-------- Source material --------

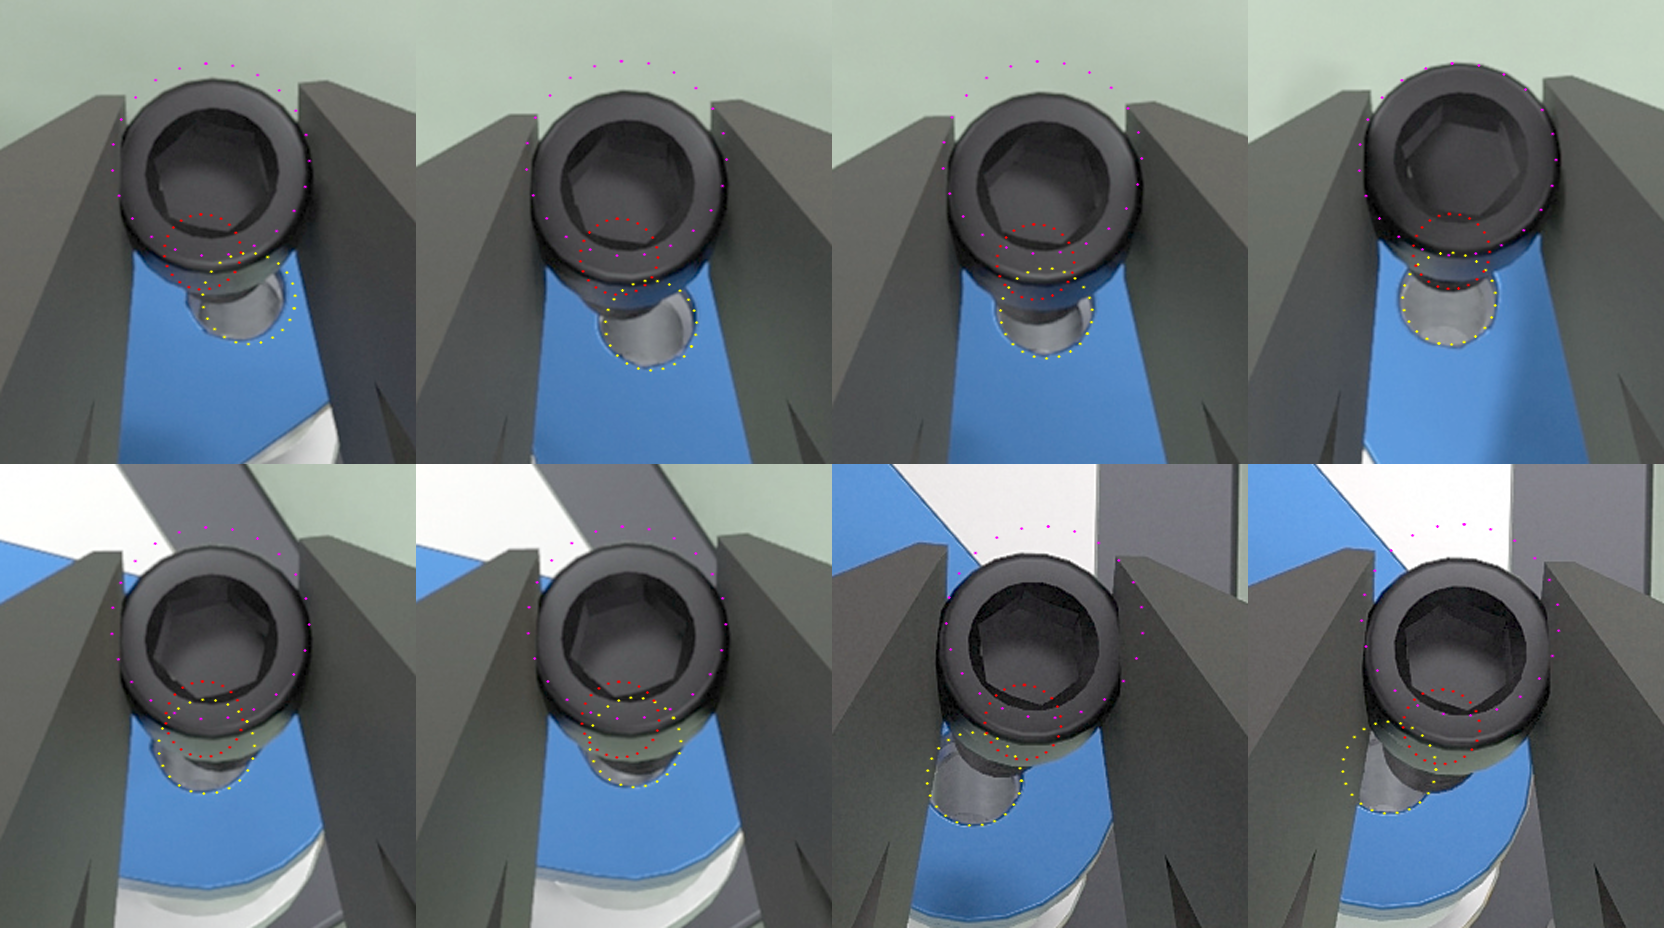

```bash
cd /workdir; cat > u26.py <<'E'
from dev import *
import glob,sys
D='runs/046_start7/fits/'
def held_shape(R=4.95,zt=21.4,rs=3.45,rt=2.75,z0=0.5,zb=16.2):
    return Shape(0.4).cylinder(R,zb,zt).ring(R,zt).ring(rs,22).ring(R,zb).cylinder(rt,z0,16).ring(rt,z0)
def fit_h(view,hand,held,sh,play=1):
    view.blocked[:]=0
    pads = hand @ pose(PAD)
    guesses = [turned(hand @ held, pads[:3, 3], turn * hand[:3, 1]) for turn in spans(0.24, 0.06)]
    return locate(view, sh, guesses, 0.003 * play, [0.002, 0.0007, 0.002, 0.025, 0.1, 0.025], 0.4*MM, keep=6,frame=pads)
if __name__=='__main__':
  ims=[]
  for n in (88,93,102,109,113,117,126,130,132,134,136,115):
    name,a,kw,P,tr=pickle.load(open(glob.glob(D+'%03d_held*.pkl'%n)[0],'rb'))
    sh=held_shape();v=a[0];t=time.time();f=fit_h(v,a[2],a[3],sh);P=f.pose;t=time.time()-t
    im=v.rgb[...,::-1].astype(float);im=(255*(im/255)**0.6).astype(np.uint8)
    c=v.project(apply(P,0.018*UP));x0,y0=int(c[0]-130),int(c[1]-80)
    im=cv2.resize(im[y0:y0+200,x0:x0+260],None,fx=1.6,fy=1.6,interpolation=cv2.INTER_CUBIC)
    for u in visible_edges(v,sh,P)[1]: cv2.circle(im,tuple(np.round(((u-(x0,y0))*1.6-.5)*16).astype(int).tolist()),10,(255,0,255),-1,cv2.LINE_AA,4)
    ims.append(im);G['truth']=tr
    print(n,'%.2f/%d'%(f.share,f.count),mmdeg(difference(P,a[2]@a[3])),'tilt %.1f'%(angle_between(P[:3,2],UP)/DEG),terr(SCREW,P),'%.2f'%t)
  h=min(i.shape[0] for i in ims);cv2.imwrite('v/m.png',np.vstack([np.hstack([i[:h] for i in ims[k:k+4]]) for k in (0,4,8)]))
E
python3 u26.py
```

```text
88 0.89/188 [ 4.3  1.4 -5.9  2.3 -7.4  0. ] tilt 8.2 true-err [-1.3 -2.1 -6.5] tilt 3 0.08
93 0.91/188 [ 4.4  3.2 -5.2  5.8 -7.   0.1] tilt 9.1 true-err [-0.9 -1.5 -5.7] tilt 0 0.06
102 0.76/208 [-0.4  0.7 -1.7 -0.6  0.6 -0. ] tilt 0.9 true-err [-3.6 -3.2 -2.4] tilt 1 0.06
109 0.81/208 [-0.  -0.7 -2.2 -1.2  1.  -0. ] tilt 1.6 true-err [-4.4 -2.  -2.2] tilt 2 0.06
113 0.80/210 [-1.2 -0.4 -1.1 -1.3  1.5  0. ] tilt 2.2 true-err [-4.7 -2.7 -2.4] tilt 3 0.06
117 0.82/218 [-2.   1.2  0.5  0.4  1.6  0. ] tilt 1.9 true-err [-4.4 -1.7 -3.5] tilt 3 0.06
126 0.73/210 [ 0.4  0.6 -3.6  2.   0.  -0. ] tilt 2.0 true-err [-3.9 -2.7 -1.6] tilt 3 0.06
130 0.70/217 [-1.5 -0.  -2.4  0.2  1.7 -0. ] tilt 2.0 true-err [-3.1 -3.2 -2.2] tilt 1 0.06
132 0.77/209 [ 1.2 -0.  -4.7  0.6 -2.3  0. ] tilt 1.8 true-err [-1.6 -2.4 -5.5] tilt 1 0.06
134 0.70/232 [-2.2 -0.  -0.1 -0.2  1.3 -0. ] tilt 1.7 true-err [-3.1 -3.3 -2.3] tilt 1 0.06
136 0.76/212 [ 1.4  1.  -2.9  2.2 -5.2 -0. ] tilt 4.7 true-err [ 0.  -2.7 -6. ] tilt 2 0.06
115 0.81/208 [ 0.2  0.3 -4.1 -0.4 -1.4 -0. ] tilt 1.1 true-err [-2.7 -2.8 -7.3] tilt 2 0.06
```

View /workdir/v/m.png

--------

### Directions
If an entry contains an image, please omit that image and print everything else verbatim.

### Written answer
```bash
cd /workdir; cat > u26.py <<'E'
from dev import *
import glob,sys
D='runs/046_start7/fits/'
def held_shape(R=4.95,zt=21.4,rs=3.45,rt=2.75,z0=0.5,zb=16.2):
    return Shape(0.4).cylinder(R,zb,zt).ring(R,zt).ring(rs,22).ring(R,zb).cylinder(rt,z0,16).ring(rt,z0)
def fit_h(view,hand,held,sh,play=1):
    view.blocked[:]=0
    pads = hand @ pose(PAD)
    guesses = [turned(hand @ held, pads[:3, 3], turn * hand[:3, 1]) for turn in spans(0.24, 0.06)]
    return locate(view, sh, guesses, 0.003 * play, [0.002, 0.0007, 0.002, 0.025, 0.1, 0.025], 0.4*MM, keep=6,frame=pads)
if __name__=='__main__':
  ims=[]
  for n in (88,93,102,109,113,117,126,130,132,134,136,115):
    name,a,kw,P,tr=pickle.load(open(glob.glob(D+'%03d_held*.pkl'%n)[0],'rb'))
    sh=held_shape();v=a[0];t=time.time();f=fit_h(v,a[2],a[3],sh);P=f.pose;t=time.time()-t
    im=v.rgb[...,::-1].astype(float);im=(255*(im/255)**0.6).astype(np.uint8)
    c=v.project(apply(P,0.018*UP));x0,y0=int(c[0]-130),int(c[1]-80)
    im=cv2.resize(im[y0:y0+200,x0:x0+260],None,fx=1.6,fy=1.6,interpolation=cv2.INTER_CUBIC)
    for u in visible_edges(v,sh,P)[1]: cv2.circle(im,tuple(np.round(((u-(x0,y0))*1.6-.5)*16).astype(int).tolist()),10,(255,0,255),-1,cv2.LINE_AA,4)
    ims.append(im);G['truth']=tr
    print(n,'%.2f/%d'%(f.share,f.count),mmdeg(difference(P,a[2]@a[3])),'tilt %.1f'%(angle_between(P[:3,2],UP)/DEG),terr(SCREW,P),'%.2f'%t)
  h=min(i.shape[0] for i in ims);cv2.imwrite('v/m.png',np.vstack([np.hstack([i[:h] for i in ims[k:k+4]]) for k in (0,4,8)]))
E
python3 u26.py
```

```text
88 0.89/188 [ 4.3  1.4 -5.9  2.3 -7.4  0. ] tilt 8.2 true-err [-1.3 -2.1 -6.5] tilt 3 0.08
93 0.91/188 [ 4.4  3.2 -5.2  5.8 -7.   0.1] tilt 9.1 true-err [-0.9 -1.5 -5.7] tilt 0 0.06
102 0.76/208 [-0.4  0.7 -1.7 -0.6  0.6 -0. ] tilt 0.9 true-err [-3.6 -3.2 -2.4] tilt 1 0.06
109 0.81/208 [-0.  -0.7 -2.2 -1.2  1.  -0. ] tilt 1.6 true-err [-4.4 -2.  -2.2] tilt 2 0.06
113 0.80/210 [-1.2 -0.4 -1.1 -1.3  1.5  0. ] tilt 2.2 true-err [-4.7 -2.7 -2.4] tilt 3 0.06
117 0.82/218 [-2.   1.2  0.5  0.4  1.6  0. ] tilt 1.9 true-err [-4.4 -1.7 -3.5] tilt 3 0.06
126 0.73/210 [ 0.4  0.6 -3.6  2.   0.  -0. ] tilt 2.0 true-err [-3.9 -2.7 -1.6] tilt 3 0.06
130 0.70/217 [-1.5 -0.  -2.4  0.2  1.7 -0. ] tilt 2.0 true-err [-3.1 -3.2 -2.2] tilt 1 0.06
132 0.77/209 [ 1.2 -0.  -4.7  0.6 -2.3  0. ] tilt 1.8 true-err [-1.6 -2.4 -5.5] tilt 1 0.06
134 0.70/232 [-2.2 -0.  -0.1 -0.2  1.3 -0. ] tilt 1.7 true-err [-3.1 -3.3 -2.3] tilt 1 0.06
136 0.76/212 [ 1.4  1.  -2.9  2.2 -5.2 -0. ] tilt 4.7 true-err [ 0.  -2.7 -6. ] tilt 2 0.06
115 0.81/208 [ 0.2  0.3 -4.1 -0.4 -1.4 -0. ] tilt 1.1 true-err [-2.7 -2.8 -7.3] tilt 2 0.06
```

View /workdir/v/m.png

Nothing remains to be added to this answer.